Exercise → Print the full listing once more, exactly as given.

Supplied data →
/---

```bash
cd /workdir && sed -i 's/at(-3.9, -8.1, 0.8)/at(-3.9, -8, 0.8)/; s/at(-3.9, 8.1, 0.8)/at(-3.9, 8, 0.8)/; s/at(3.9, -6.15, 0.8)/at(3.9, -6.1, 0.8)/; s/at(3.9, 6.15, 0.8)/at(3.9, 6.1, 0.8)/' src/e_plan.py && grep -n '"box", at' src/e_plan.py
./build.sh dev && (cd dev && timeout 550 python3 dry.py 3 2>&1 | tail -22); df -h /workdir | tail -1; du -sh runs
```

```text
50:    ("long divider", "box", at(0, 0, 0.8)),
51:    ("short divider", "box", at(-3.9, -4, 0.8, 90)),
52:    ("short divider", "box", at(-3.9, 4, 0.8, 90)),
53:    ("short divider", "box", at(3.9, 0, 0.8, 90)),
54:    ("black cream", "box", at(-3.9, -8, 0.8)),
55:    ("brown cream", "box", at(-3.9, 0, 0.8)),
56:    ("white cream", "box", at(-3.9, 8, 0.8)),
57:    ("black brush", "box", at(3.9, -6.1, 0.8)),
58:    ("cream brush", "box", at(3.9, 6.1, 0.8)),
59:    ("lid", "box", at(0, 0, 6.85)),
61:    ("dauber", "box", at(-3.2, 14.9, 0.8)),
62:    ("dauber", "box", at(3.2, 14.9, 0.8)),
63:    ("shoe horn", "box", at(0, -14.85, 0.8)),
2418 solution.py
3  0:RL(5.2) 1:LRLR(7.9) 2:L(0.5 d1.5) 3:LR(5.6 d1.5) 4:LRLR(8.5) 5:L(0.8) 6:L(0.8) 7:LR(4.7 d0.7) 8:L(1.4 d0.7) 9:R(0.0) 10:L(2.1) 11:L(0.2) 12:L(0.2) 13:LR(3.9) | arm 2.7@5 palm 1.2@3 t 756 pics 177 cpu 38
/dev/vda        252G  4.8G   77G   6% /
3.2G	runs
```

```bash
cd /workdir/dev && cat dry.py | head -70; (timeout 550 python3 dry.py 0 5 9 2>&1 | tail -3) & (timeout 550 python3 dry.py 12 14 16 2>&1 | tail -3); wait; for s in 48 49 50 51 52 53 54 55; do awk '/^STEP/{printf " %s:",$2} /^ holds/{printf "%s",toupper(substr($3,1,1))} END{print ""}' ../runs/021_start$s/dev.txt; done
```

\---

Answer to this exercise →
```bash
cd /workdir && sed -i 's/at(-3.9, -8.1, 0.8)/at(-3.9, -8, 0.8)/; s/at(-3.9, 8.1, 0.8)/at(-3.9, 8, 0.8)/; s/at(3.9, -6.15, 0.8)/at(3.9, -6.1, 0.8)/; s/at(3.9, 6.15, 0.8)/at(3.9, 6.1, 0.8)/' src/e_plan.py && grep -n '"box", at' src/e_plan.py
./build.sh dev && (cd dev && timeout 550 python3 dry.py 3 2>&1 | tail -22); df -h /workdir | tail -1; du -sh runs
```

```text
50:    ("long divider", "box", at(0, 0, 0.8)),
51:    ("short divider", "box", at(-3.9, -4, 0.8, 90)),
52:    ("short divider", "box", at(-3.9, 4, 0.8, 90)),
53:    ("short divider", "box", at(3.9, 0, 0.8, 90)),
54:    ("black cream", "box", at(-3.9, -8, 0.8)),
55:    ("brown cream", "box", at(-3.9, 0, 0.8)),
56:    ("white cream", "box", at(-3.9, 8, 0.8)),
57:    ("black brush", "box", at(3.9, -6.1, 0.8)),
58:    ("cream brush", "box", at(3.9, 6.1, 0.8)),
59:    ("lid", "box", at(0, 0, 6.85)),
61:    ("dauber", "box", at(-3.2, 14.9, 0.8)),
62:    ("dauber", "box", at(3.2, 14.9, 0.8)),
63:    ("shoe horn", "box", at(0, -14.85, 0.8)),
2418 solution.py
3  0:RL(5.2) 1:LRLR(7.9) 2:L(0.5 d1.5) 3:LR(5.6 d1.5) 4:LRLR(8.5) 5:L(0.8) 6:L(0.8) 7:LR(4.7 d0.7) 8:L(1.4 d0.7) 9:R(0.0) 10:L(2.1) 11:L(0.2) 12:L(0.2) 13:LR(3.9) | arm 2.7@5 palm 1.2@3 t 756 pics 177 cpu 38
/dev/vda        252G  4.8G   77G   6% /
3.2G	runs
```

```bash
cd /workdir/dev && cat dry.py | head -70; (timeout 550 python3 dry.py 0 5 9 2>&1 | tail -3) & (timeout 550 python3 dry.py 12 14 16 2>&1 | tail -3); wait; for s in 48 49 50 51 52 53 54 55; do awk '/^STEP/{printf " %s:",$2} /^ holds/{printf "%s",toupper(substr($3,1,1))} END{print ""}' ../runs/021_start$s/dev.txt; done
```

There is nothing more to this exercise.